I am very pro breastfeeding, but I'm also pro formula feeding, depending on what works best of mother and baby. If they wanted to match the adverts for formula with breastfeeding that's great. But by making these adverts illegal, for whatever reason, seems totally unnacceptable to me. I don't know, maybe I'm not seeing it from the correct angle.

Reallytired · 10/08/2007 14:47

"I'm sorry but breast is not best for all women, and this sort of thing just angers me even further. By stopping these adverts and replacing them with bf adverts is unfair and harsh. There is no medal for bf your baby, you are not a saint if you put up with excruciating pain whilst breastfeeding your baby. "

If you feel guilty bottlefeeding then that is your problem. Breastfeeding is nothing to do with being saintly. Its about giving your child the best chance in life. To me that is more important than any medal.

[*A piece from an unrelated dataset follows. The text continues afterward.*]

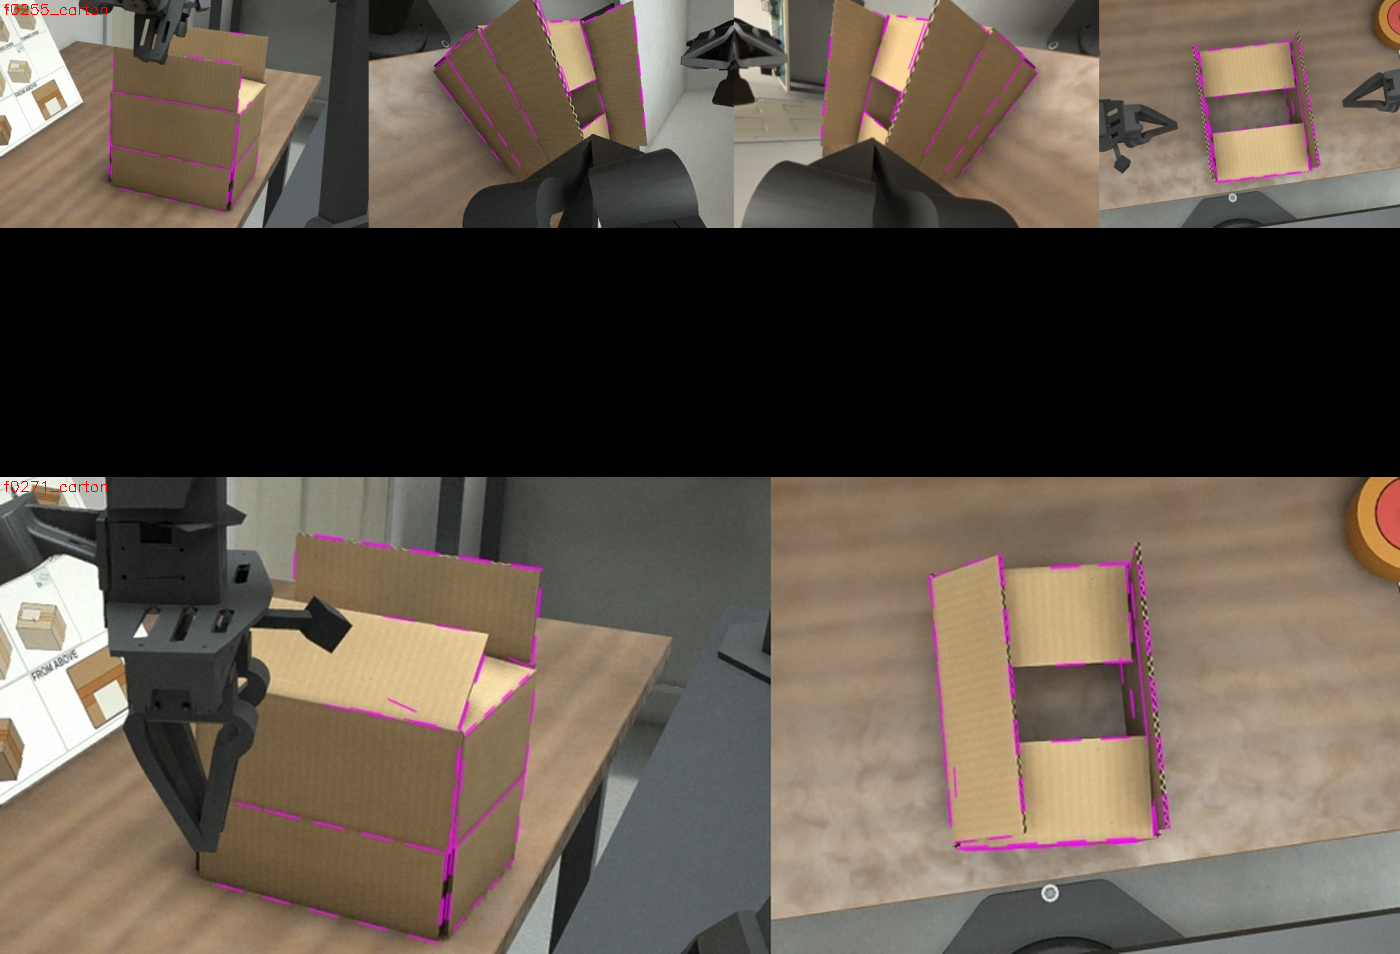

No mother should have to put up with excruciating pain. Clearly you did not get the help you needed.

Before you ask, I had hideous time establishing breastfeeding. However I good hospital support that made the differenec. It took a lot of blood, guts and determination to get a five pound newborn baby to breastfeed. Especially as my son had to be fed by a syringe as he was weak.

Out of curiousity. Do you think we should worry about making pregnant woman who drink a small amount of alochol feel guilty? Do you think women who get drunk during pregnancy deserve children?

OP posts:
fedupwasherwoman · 10/08/2007 14:54

I think its interesting that some posters consider that both the mum's and the baby's physical and emotional needs are important (happy mum/happy baby thing)and some only consider the baby's needs of any imprtance inferring that if they are not met then the mum is being thoughtless/selfish.

I do think we shouldn't criticise another parent's choices until we've walked a mile in their shoes.